Para mí el personaje del año es una periodista que, gracias a una investigación rigurosa y a una actitud firme y valiente frente a las grandes presiones, e inclusive amenazas, consiguió destapar el escándalo de Centros Poblados y el proceso inverosímil que le concedió a una unión temporal, de fabricantes de muebles, vendedores de cosas de ferretería y constructores de edificios, un contrato por dos billones de pesos para llevar internet a las zonas apartadas. Paola Herrera es mi personaje nacional del año, y parte de su crédito también se lo lleva La W, que la respaldó, le brindó tiempo para investigar, confió en sus hallazgos, y asumió los riesgos de destapar el torcido más grande del gobierno.

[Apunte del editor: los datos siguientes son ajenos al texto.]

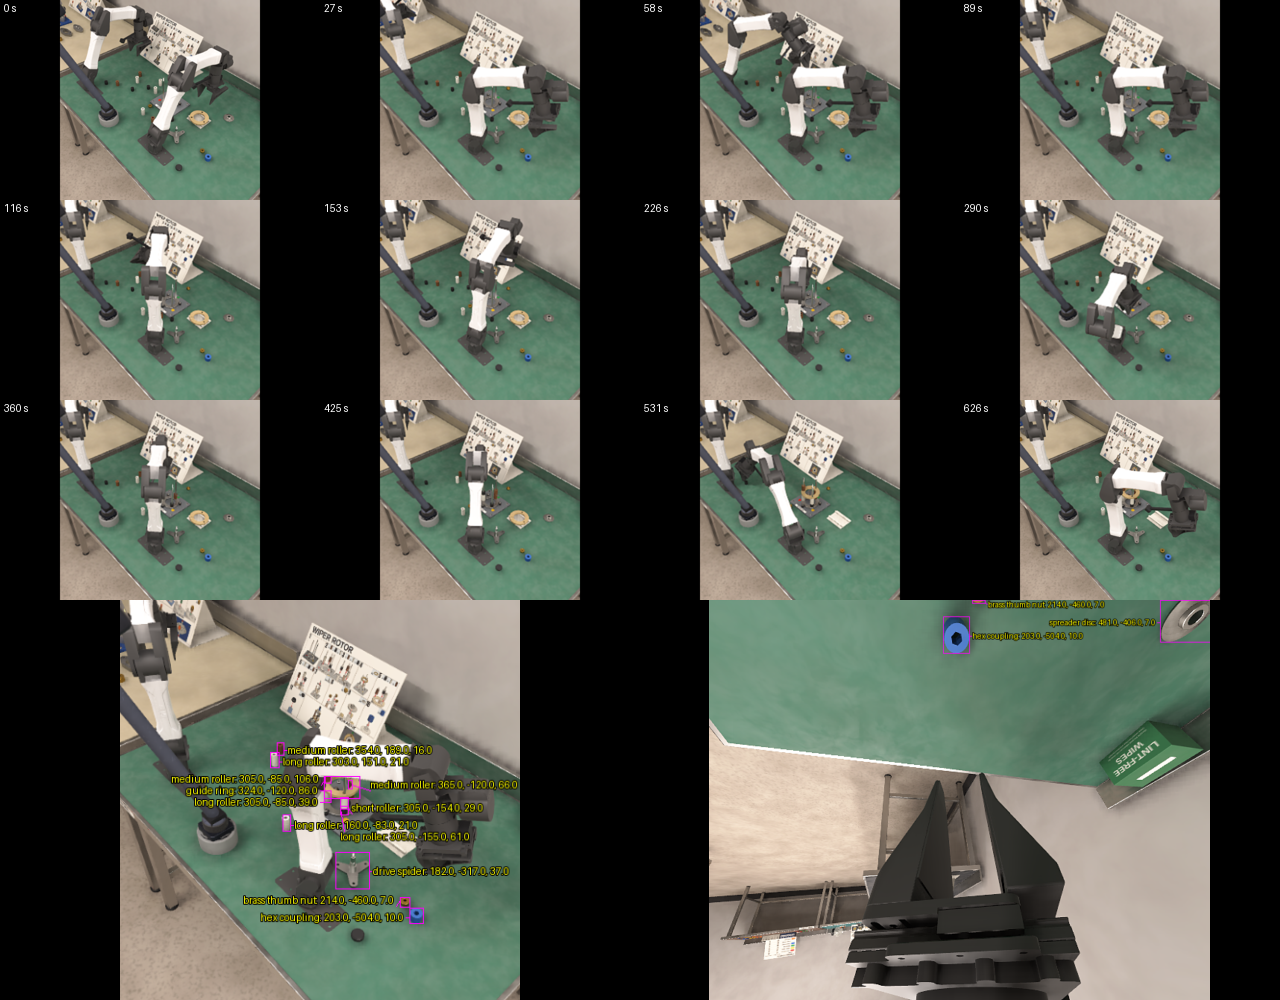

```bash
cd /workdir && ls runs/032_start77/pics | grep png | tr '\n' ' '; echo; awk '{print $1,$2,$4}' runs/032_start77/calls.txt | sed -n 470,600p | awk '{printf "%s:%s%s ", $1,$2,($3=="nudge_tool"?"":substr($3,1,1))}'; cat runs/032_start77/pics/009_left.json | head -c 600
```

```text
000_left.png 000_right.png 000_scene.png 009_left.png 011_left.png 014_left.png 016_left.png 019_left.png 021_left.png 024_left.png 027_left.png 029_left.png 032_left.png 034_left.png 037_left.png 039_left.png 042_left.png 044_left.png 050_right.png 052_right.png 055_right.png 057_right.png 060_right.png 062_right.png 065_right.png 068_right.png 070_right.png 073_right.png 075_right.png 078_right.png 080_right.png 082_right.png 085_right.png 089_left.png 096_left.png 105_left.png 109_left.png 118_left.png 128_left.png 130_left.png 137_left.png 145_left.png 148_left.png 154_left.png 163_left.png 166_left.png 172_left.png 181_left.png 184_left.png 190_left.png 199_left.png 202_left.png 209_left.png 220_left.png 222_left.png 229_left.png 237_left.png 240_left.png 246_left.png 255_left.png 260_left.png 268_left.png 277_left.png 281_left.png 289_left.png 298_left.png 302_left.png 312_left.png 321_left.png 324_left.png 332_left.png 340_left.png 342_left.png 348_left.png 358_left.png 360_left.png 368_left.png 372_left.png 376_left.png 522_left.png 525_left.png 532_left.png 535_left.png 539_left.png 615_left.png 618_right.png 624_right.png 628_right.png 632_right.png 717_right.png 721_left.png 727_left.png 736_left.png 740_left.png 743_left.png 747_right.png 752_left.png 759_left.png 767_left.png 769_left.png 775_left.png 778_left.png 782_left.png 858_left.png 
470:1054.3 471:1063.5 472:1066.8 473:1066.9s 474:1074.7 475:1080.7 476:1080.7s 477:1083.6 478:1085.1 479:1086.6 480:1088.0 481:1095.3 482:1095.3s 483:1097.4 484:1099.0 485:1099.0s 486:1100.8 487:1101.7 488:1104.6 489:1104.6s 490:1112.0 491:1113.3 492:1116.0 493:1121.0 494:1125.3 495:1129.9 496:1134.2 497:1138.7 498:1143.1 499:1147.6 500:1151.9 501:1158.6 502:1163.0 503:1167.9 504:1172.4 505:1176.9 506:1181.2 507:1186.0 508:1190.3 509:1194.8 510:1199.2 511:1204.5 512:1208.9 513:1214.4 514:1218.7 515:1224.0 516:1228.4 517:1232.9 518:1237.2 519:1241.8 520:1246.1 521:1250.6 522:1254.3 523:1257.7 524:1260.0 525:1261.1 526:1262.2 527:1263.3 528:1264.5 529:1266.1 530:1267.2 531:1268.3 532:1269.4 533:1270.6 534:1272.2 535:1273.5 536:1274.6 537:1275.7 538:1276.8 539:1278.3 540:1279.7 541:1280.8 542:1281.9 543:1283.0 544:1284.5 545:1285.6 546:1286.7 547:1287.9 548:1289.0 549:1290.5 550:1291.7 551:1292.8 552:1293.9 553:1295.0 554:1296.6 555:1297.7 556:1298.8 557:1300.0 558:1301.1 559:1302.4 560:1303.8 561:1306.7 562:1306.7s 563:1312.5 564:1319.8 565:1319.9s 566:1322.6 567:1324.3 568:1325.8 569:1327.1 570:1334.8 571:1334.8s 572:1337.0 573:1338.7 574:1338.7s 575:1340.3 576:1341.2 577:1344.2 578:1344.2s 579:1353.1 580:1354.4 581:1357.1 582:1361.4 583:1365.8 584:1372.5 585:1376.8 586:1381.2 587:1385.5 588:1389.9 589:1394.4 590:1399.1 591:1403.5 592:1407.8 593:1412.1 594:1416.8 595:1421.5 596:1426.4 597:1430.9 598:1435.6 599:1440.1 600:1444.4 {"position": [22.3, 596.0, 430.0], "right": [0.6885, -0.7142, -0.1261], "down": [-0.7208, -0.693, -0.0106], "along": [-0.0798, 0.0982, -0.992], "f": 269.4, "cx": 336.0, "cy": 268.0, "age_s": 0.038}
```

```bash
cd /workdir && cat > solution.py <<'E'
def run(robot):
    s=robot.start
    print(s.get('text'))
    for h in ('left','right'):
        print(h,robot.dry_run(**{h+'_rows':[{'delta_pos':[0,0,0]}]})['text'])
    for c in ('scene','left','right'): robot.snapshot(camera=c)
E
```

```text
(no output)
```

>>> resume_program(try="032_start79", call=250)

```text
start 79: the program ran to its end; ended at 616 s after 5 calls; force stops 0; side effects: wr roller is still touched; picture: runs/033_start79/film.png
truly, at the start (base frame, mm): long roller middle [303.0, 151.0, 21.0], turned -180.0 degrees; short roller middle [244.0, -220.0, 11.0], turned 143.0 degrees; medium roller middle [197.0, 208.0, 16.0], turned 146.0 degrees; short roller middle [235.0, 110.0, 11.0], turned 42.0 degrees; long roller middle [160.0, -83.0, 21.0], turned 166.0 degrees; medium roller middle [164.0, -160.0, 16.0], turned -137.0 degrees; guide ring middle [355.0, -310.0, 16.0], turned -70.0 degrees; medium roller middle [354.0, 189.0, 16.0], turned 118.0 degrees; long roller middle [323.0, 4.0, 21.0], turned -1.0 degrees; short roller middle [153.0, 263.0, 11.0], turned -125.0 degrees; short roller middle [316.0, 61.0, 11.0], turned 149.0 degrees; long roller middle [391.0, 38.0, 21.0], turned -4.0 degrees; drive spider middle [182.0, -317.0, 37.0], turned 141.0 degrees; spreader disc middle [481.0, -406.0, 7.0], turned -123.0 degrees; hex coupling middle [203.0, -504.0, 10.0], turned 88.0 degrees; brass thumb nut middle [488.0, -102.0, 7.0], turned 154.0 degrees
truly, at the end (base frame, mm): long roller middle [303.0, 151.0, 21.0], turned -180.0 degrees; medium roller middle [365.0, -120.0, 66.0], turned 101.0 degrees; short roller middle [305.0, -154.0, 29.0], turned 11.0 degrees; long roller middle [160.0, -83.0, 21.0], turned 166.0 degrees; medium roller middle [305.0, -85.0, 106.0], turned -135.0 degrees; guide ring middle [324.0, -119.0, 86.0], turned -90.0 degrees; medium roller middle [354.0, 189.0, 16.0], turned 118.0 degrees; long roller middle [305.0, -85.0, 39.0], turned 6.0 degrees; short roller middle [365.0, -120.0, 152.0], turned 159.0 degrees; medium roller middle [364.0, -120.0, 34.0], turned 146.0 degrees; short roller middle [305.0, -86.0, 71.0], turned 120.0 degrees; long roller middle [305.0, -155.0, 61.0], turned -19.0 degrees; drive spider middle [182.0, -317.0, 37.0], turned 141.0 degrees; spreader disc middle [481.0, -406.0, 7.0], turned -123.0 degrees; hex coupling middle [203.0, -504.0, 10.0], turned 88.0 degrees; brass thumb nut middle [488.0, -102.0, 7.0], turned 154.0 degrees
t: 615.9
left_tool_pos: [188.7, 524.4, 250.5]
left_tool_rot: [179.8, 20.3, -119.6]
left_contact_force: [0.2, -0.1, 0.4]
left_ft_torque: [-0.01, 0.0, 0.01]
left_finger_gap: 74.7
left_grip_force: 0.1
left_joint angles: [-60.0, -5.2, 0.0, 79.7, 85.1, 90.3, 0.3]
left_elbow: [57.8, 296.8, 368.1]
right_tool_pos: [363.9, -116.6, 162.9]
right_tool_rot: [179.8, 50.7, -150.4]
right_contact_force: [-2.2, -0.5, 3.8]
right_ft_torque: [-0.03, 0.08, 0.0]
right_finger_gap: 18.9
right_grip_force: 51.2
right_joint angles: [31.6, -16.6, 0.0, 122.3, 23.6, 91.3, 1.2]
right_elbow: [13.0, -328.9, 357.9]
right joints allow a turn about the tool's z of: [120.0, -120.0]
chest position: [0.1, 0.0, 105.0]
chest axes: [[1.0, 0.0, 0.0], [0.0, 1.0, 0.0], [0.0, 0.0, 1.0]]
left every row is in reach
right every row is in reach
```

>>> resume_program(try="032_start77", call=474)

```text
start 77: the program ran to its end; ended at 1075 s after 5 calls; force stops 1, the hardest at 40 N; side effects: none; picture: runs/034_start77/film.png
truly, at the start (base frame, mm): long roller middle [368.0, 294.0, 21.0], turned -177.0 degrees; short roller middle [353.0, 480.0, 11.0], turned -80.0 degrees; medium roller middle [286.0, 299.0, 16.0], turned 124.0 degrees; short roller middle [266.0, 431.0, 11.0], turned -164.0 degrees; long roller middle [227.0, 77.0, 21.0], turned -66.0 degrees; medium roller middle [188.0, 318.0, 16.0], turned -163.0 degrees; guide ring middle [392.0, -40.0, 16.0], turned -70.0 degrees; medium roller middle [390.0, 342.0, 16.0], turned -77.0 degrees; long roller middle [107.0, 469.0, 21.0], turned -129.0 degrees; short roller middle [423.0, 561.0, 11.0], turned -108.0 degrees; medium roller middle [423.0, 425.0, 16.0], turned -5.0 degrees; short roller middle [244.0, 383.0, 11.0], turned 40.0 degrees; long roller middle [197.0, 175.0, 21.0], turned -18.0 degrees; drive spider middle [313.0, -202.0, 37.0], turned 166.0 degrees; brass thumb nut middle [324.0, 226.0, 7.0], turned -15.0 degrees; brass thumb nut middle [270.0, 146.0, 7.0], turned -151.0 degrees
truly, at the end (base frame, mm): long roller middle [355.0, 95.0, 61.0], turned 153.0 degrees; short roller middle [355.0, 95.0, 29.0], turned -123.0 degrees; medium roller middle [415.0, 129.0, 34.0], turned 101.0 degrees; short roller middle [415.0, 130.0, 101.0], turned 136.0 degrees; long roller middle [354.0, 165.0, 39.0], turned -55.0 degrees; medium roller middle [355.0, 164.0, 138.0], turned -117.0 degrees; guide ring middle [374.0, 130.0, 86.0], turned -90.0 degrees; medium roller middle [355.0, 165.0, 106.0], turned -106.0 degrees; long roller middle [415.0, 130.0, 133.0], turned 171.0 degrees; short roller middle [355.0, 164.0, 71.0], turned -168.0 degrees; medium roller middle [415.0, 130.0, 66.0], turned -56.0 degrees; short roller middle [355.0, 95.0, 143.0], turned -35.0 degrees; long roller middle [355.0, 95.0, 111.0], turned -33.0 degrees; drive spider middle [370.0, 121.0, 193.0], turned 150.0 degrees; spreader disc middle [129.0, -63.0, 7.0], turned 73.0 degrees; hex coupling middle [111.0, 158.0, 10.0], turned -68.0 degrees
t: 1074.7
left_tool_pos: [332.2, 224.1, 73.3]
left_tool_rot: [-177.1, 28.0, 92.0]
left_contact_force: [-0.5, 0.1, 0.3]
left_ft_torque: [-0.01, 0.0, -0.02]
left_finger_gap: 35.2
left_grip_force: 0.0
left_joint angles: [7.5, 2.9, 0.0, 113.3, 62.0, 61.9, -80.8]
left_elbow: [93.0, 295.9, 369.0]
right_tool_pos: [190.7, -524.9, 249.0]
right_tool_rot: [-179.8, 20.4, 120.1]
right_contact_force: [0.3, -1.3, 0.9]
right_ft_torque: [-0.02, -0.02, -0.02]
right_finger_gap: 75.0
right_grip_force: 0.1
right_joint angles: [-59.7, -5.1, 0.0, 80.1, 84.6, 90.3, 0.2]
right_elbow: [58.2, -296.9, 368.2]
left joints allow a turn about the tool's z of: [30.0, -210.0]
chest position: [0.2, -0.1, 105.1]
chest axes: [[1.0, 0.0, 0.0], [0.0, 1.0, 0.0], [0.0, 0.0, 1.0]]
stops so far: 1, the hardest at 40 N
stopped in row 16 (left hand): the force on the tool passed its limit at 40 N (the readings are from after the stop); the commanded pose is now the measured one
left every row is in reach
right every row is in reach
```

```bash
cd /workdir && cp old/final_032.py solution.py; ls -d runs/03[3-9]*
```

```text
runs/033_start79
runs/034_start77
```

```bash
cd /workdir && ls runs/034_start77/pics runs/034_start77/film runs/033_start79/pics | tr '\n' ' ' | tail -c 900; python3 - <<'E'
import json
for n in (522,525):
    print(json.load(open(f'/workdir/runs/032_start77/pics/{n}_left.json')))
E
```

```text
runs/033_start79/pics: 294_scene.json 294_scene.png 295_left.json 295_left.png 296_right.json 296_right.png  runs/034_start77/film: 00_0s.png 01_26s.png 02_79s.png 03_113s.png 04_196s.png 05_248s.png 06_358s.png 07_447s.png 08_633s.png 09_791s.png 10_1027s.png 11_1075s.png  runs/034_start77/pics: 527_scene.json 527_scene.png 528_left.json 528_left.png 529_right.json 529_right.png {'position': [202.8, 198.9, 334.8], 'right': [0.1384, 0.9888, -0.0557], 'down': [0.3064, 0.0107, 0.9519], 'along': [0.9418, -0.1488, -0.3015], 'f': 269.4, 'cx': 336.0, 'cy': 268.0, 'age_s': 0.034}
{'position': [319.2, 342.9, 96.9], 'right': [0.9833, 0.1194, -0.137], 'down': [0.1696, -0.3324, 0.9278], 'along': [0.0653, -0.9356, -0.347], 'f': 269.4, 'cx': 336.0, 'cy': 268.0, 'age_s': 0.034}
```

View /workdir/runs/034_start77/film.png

Otra de las pruebas contundentes de que el periodismo hoy no está sumido en la miseria, como proclaman, sobre todo desde la izquierda, es ese vulgar mico aprobado por la Cámara en la Ley Anticorrupción, que amenaza con cárcel a quien difame o calumnie a los servidores y exservidores públicos: una norma que pinta como un poderoso persuasor para la prensa de abstenerse a denunciar. El ponente es un oscuro personaje de la política tradicional costeña, César Lorduy, quien tiene en su pasado inclusive el homicidio de una menor, por el que aún lo señalan en Barranquilla, y del que nunca fue absuelto, pues el caso prescribió. La intención censuradora del Congreso es tan rampante, como lo fueron en Ecuador las leyes restrictivas a la prensa del gobierno de Correa, o las que tienen en la cárcel a más de la mitad de la dirigencia opositora en Nicaragua por la traición a la patria de cuestionar al presidente.
Finalmente, prueba de que el periodismo sigue siendo muy peligroso para el alto poder es la posible inspección de la Fiscalía a Noticias Uno en busca de unos archivos, por una nota que salió hace ocho años. Todo el incidente se rodea de un fuerte mal olor, pues apenas se le avisó al noticiero el 7 de diciembre, aunque la notificación está fechada hace dos meses, y habla de un proceso en curso por el delito de revelación de secreto. ¿Revelación de secreto? ¿Quién cometió ese “crimen” del que además no conocemos casos anteriores? Para hacer más sinuoso el episodio, la nota de prensa en referencia involucra a Gustavo Petro cuando era alcalde y admitió, aparentemente, en una reunión, el mal desempeño de su plan de recolección de las basuras. Entrar a escudriñar en los archivos de una empresa periodística no tiene precedentes y pone en peligro principios básicos del oficio como el sigilo profesional y la promesa a las fuentes de no revelar su identidad, algo que inclusive está consagrado en la Constitución Política.
Llama a la ilusión y a la esperanza que ante los Lorduy y los fiscales truculentos haya Paolas Herreras que mostrar.